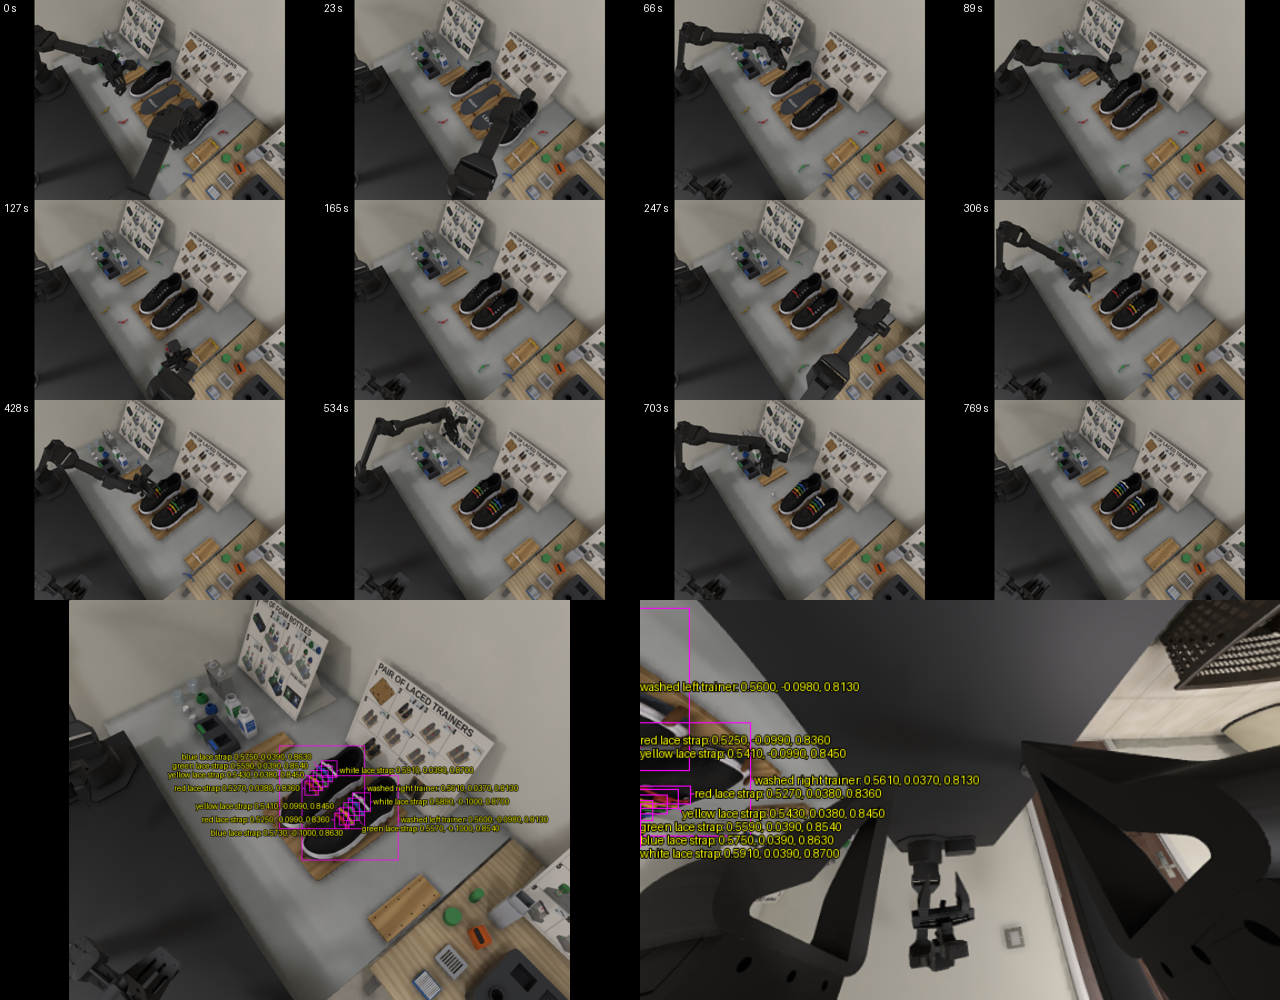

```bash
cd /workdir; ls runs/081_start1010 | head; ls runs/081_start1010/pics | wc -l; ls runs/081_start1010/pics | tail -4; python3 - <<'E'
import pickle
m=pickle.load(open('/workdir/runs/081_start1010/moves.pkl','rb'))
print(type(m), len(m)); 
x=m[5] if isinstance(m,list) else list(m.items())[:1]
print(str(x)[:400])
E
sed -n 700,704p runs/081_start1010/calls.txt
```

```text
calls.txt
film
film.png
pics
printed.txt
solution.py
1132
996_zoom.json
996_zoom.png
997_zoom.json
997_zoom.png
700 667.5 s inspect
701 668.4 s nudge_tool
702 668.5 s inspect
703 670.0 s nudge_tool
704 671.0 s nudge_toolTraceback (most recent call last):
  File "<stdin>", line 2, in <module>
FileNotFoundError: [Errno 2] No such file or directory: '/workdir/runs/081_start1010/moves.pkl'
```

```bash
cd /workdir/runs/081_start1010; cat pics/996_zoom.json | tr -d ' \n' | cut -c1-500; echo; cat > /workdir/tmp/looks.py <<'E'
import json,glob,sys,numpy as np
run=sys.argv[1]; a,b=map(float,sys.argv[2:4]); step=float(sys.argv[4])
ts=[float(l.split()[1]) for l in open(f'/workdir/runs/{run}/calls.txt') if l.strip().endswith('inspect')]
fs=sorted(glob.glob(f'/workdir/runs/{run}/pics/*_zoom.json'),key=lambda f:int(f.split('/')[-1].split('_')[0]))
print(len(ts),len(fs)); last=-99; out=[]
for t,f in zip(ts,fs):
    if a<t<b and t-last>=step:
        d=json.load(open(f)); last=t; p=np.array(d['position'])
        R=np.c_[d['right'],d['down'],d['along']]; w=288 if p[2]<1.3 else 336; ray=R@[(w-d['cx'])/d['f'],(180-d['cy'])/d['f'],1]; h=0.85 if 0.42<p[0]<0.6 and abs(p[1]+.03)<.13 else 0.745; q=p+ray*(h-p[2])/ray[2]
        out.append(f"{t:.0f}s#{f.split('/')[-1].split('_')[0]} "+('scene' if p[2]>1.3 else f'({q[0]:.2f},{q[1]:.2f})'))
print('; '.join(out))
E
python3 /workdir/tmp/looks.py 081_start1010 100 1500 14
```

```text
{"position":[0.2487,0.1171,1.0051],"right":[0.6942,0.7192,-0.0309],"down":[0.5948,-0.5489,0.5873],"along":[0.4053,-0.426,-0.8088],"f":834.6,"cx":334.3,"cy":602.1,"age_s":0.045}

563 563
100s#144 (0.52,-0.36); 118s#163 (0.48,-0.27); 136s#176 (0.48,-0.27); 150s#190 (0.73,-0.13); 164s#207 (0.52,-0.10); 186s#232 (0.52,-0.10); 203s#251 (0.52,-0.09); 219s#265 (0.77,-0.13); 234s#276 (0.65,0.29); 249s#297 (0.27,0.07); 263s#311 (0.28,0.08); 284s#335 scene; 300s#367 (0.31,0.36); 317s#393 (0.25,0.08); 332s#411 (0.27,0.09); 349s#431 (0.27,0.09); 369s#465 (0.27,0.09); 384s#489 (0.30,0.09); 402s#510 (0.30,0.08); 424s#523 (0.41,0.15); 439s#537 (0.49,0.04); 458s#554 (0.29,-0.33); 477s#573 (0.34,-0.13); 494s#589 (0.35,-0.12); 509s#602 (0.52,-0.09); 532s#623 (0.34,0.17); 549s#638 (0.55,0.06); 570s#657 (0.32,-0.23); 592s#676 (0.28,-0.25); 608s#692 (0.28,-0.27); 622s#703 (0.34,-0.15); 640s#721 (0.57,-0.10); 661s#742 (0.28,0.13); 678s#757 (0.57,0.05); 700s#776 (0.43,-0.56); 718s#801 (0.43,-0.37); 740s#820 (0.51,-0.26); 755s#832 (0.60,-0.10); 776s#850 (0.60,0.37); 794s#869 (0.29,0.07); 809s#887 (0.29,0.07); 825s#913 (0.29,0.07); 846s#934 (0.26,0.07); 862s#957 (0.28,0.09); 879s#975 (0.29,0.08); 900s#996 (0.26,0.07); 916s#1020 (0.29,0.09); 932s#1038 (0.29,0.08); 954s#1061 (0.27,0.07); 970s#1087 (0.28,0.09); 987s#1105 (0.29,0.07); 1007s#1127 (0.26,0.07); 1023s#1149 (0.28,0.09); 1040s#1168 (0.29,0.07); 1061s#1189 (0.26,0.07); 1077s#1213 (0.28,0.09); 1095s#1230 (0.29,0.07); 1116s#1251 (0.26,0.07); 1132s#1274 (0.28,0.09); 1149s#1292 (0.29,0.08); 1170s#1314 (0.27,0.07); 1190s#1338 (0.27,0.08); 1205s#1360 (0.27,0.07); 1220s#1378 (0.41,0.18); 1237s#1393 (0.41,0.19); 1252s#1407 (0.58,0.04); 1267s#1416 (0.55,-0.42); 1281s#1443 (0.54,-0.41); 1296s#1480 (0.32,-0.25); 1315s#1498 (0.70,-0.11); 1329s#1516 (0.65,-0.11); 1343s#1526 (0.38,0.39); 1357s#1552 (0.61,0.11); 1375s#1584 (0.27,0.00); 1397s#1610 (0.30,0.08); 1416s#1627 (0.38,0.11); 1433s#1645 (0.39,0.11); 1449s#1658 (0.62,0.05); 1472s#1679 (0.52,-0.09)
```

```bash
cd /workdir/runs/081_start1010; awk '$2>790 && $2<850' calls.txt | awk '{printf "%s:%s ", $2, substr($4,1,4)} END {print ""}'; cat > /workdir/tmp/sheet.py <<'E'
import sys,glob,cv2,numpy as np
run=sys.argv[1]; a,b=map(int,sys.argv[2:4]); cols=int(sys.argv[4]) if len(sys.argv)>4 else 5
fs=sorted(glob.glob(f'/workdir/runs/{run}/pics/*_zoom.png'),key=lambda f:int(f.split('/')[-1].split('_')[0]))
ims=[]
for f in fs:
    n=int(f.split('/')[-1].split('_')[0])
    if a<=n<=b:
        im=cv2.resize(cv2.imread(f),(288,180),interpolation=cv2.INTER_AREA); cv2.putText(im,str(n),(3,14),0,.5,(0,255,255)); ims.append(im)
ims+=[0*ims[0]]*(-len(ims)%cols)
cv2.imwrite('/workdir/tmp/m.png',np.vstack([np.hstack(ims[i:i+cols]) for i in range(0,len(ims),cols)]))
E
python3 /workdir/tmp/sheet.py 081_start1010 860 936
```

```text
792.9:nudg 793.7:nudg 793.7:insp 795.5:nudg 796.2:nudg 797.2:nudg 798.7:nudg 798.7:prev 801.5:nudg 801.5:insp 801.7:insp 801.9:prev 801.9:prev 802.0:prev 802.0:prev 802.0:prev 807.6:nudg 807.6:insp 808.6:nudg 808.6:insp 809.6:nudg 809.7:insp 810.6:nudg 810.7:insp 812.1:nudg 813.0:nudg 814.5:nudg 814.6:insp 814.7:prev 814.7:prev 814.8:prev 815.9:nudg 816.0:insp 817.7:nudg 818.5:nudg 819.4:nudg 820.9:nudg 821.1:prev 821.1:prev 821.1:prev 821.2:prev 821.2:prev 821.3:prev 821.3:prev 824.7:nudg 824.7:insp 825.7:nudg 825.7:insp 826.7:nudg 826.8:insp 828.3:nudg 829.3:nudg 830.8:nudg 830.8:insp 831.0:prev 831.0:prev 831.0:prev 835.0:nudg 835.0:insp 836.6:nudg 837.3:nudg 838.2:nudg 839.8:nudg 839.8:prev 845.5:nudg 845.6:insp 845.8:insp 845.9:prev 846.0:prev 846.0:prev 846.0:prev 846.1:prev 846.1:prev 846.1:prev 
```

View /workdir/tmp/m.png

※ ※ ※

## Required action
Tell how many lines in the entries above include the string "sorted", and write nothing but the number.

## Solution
2